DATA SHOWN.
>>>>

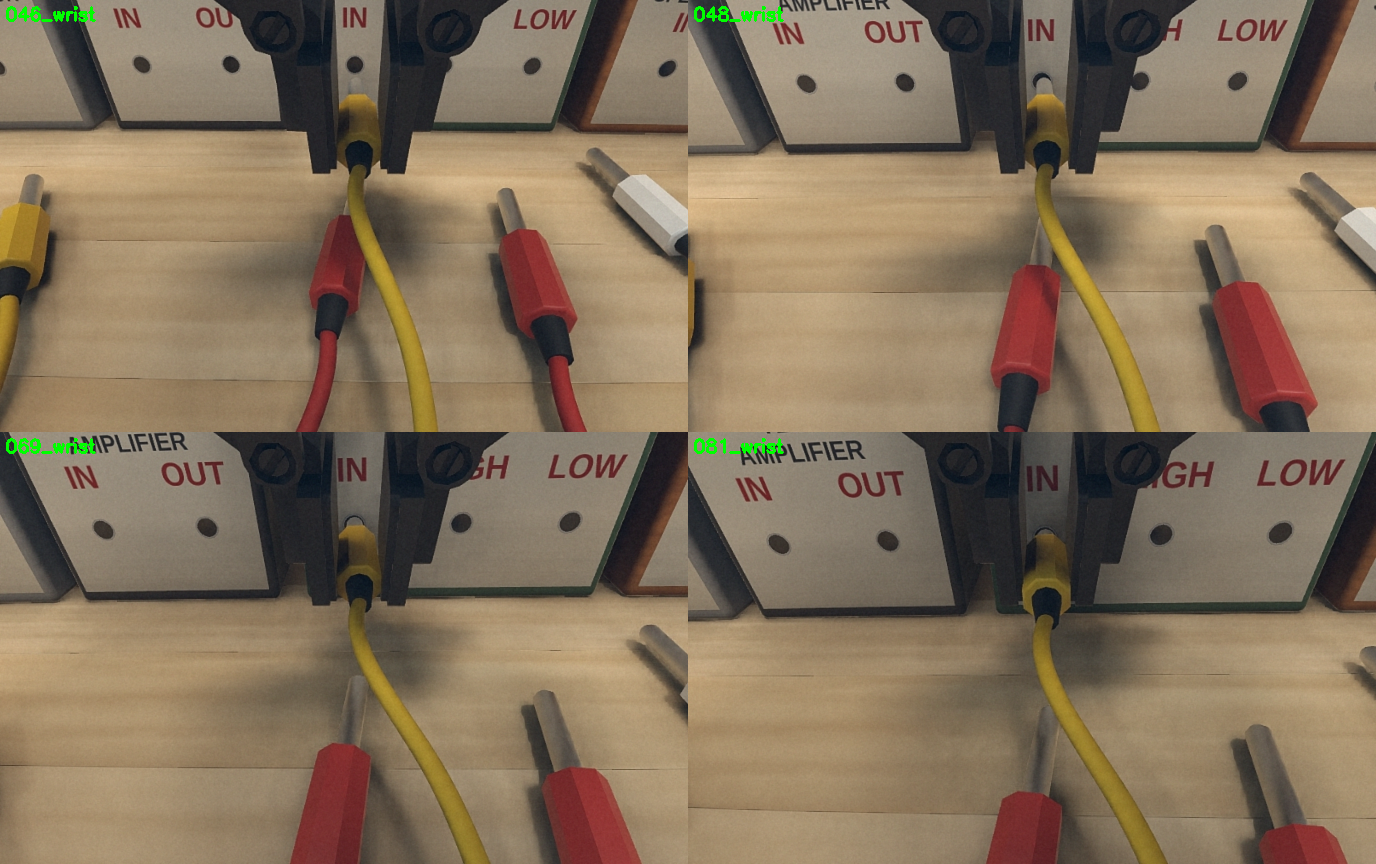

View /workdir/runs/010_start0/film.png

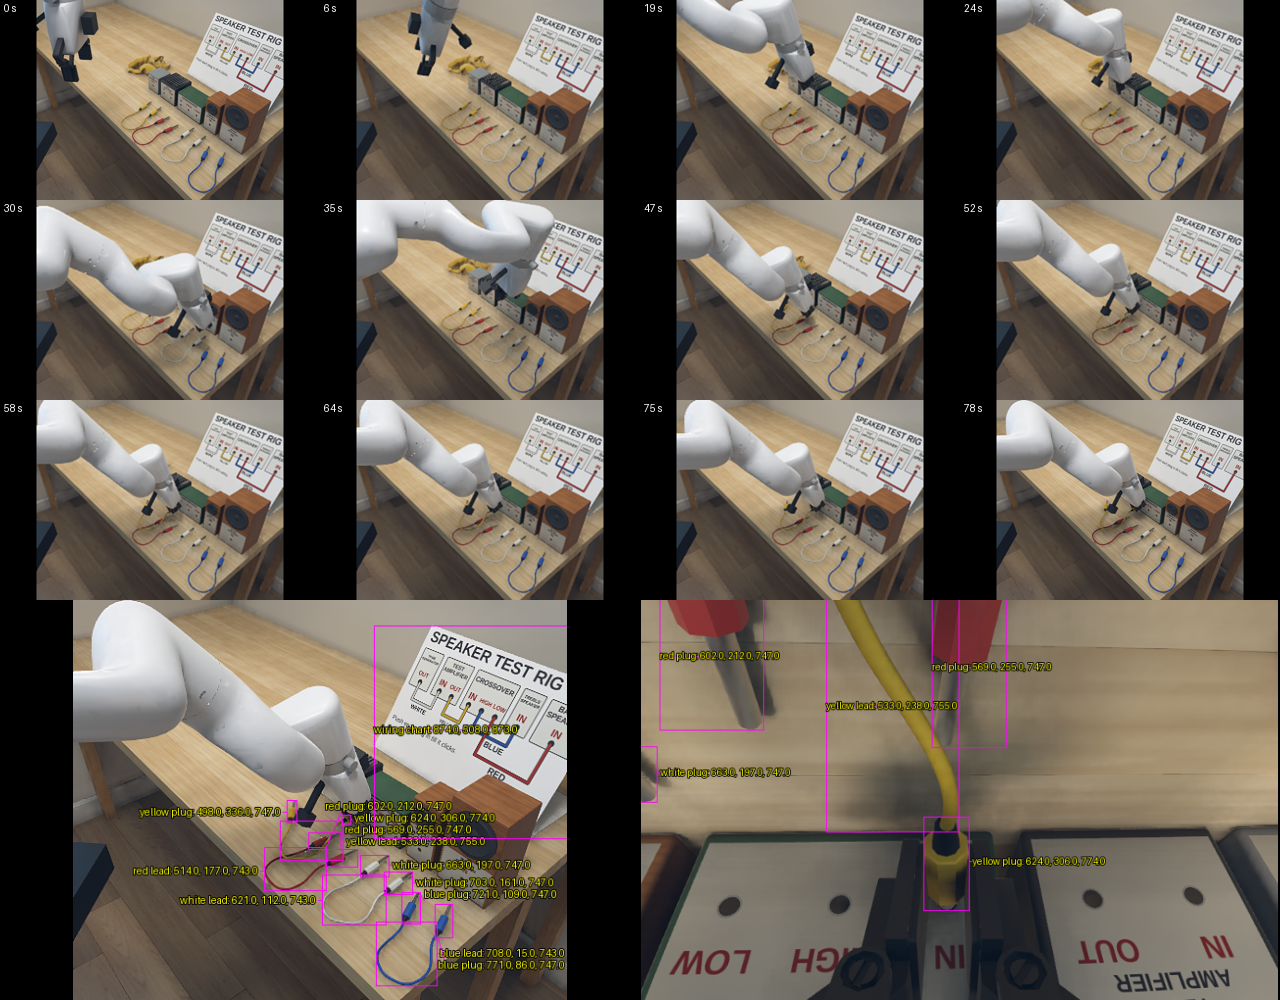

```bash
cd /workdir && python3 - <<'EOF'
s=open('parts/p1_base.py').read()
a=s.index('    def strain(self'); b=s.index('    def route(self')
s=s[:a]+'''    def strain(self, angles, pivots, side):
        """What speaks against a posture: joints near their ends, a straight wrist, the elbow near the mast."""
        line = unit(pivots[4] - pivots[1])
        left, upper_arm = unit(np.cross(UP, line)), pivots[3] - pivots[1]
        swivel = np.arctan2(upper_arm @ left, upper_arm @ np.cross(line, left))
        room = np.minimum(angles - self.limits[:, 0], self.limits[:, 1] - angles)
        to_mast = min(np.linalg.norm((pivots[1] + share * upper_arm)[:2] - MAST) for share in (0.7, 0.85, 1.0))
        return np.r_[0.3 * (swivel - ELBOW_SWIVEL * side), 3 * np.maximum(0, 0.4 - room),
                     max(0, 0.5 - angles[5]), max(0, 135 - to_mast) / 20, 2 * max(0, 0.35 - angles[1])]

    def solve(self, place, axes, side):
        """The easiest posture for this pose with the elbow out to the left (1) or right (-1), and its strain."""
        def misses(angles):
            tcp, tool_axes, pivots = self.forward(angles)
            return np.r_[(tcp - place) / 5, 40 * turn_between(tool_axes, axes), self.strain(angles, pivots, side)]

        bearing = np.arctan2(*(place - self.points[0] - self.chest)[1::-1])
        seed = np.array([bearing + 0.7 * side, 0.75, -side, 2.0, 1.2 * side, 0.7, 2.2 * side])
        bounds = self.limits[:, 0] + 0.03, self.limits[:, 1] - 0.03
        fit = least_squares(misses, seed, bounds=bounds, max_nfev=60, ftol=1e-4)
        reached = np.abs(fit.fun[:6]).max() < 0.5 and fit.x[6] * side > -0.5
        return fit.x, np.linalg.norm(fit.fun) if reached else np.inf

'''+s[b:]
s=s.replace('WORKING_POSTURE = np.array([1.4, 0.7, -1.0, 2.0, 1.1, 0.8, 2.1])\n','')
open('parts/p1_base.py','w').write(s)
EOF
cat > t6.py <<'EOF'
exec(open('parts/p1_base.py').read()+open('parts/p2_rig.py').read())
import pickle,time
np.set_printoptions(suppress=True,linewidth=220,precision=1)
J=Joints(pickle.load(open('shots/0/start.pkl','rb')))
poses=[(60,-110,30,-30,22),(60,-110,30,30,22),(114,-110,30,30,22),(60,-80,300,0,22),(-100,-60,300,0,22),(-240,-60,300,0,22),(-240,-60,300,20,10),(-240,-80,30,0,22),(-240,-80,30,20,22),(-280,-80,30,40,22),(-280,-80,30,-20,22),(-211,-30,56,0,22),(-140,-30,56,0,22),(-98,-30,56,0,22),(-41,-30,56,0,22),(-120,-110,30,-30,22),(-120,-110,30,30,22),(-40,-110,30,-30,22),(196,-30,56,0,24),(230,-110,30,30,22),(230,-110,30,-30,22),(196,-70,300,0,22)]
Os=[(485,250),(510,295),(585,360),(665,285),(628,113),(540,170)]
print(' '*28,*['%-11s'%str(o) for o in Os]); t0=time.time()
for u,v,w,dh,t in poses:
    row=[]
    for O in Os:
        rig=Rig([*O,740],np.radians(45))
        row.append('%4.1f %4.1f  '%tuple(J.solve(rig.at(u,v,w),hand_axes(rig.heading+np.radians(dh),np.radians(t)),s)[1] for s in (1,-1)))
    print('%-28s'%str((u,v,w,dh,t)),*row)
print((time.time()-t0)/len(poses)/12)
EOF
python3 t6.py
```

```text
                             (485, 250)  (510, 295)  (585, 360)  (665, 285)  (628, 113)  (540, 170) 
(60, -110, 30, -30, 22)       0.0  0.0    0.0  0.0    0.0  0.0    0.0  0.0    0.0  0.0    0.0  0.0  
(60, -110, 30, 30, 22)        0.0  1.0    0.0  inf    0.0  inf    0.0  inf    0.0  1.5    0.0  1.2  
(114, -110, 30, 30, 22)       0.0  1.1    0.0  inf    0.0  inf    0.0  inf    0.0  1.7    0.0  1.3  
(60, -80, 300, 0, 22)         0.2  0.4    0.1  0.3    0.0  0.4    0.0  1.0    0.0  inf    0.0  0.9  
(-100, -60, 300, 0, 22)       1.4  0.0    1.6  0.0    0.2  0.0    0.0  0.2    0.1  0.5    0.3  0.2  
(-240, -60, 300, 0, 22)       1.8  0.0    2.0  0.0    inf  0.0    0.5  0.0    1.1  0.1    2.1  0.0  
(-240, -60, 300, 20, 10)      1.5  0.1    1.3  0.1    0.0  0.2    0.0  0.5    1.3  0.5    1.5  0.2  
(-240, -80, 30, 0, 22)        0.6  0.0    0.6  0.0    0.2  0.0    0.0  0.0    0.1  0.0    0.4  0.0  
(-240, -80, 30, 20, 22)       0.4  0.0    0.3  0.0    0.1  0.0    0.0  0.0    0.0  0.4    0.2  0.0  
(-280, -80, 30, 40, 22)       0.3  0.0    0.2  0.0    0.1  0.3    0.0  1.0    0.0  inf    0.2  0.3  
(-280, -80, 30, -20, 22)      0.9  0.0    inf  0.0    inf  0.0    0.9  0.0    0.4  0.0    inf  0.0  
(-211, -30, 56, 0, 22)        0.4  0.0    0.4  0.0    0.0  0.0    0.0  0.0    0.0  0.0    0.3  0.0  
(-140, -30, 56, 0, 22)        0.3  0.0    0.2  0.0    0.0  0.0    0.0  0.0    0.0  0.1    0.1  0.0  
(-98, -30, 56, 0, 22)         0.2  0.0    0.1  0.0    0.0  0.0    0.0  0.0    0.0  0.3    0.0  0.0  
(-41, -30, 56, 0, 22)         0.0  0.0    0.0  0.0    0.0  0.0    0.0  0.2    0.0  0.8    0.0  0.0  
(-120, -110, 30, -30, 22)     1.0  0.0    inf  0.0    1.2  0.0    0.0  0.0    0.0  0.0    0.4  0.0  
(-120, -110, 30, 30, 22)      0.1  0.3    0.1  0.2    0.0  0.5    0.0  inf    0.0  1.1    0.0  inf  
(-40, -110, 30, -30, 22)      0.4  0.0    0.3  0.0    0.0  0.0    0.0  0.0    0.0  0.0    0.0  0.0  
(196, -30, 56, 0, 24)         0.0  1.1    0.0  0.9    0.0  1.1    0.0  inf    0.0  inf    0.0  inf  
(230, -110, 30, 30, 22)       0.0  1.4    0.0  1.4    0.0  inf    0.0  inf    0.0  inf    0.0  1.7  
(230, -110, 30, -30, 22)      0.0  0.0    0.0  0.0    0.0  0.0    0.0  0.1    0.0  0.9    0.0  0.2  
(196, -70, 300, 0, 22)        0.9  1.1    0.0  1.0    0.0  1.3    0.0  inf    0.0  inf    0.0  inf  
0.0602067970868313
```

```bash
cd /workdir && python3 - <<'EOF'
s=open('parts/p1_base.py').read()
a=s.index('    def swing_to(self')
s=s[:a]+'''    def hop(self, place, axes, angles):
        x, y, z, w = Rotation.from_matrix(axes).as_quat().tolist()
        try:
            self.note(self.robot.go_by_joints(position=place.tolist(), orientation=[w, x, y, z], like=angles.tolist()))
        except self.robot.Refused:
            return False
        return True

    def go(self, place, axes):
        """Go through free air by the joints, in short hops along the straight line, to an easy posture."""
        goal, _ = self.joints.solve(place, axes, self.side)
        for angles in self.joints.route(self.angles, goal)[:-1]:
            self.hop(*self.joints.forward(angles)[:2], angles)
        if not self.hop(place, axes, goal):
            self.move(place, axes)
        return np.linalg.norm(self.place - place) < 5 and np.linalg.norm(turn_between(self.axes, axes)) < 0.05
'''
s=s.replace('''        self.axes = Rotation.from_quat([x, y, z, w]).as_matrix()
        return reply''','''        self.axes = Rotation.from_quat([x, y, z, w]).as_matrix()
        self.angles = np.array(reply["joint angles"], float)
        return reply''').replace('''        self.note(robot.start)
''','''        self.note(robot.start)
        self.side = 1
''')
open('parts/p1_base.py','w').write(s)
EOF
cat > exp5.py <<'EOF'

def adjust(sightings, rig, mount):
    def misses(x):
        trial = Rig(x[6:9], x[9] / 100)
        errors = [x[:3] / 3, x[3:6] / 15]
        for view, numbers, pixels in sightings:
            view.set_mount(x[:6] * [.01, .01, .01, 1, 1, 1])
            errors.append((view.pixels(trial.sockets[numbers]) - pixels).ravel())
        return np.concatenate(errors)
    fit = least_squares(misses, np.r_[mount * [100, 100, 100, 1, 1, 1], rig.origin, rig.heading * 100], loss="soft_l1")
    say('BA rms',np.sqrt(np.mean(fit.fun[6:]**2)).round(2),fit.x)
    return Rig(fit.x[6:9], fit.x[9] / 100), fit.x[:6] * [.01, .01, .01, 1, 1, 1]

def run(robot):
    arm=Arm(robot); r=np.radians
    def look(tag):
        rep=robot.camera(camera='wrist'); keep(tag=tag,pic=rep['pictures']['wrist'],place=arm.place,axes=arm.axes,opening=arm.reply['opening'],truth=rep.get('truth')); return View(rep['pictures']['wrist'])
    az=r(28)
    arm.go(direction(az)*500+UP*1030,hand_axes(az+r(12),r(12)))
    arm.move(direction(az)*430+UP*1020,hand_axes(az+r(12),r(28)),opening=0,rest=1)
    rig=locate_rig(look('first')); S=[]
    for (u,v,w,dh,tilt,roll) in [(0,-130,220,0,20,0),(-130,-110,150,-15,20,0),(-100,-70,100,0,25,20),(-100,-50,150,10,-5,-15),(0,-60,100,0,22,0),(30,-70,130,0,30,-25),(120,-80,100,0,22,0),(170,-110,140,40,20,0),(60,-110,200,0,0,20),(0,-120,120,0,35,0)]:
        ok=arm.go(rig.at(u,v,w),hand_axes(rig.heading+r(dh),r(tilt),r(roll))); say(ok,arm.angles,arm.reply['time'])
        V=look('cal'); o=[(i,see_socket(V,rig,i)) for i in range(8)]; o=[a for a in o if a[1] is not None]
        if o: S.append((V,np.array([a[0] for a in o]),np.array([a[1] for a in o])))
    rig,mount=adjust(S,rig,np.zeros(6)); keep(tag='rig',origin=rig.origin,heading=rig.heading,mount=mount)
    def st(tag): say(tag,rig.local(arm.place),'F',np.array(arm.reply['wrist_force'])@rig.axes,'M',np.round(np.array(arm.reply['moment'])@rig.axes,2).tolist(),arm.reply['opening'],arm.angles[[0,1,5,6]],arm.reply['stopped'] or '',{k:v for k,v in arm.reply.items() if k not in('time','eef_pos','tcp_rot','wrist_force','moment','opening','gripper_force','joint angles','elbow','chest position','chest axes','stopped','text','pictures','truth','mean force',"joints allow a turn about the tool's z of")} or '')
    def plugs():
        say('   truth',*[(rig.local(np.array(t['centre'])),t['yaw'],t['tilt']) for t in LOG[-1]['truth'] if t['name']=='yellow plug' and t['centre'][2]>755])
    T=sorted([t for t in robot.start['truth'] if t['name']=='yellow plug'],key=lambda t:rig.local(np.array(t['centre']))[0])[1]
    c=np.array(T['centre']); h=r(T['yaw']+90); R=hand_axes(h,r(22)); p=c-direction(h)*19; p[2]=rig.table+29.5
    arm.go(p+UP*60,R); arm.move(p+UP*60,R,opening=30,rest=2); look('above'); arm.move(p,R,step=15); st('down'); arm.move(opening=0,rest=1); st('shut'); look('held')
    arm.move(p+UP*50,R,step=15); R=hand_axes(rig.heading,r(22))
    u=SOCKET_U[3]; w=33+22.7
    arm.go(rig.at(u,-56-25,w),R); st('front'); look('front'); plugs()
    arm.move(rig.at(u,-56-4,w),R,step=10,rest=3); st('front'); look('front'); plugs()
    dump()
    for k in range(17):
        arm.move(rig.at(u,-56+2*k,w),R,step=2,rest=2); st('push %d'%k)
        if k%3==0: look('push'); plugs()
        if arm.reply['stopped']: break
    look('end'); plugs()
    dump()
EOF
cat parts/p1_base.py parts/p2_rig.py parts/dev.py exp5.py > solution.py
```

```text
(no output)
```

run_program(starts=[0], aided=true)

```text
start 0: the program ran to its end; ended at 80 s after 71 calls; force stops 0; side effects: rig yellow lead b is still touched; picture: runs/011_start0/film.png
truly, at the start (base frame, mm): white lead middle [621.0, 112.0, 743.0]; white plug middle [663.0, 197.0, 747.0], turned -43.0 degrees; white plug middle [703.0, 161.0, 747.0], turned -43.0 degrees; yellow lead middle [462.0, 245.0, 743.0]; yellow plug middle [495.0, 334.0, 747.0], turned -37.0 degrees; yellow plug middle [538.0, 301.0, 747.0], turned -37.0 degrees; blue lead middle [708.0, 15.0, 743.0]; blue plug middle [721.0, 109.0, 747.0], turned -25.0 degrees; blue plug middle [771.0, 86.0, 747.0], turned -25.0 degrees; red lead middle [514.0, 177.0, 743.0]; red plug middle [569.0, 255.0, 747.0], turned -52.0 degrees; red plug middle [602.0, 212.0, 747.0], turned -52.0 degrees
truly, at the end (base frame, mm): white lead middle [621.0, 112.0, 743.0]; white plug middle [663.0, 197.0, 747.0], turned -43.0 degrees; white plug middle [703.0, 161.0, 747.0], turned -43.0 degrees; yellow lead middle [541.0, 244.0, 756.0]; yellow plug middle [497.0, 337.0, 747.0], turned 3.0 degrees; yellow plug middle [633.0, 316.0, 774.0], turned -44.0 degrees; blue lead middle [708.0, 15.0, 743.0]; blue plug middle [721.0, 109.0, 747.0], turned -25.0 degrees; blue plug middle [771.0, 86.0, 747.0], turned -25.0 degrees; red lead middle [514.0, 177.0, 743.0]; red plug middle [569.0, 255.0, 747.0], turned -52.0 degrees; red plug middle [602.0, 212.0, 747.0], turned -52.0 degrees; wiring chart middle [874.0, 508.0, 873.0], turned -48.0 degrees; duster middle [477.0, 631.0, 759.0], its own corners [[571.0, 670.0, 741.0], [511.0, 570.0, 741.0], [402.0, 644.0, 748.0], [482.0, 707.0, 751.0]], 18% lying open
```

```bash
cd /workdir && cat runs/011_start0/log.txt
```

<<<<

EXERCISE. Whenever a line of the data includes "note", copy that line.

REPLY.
            self.note(self.robot.go_by_joints(position=place.tolist(), orientation=[w, x, y, z], like=angles.tolist()))
        return reply''').replace('''        self.note(robot.start)
''','''        self.note(robot.start)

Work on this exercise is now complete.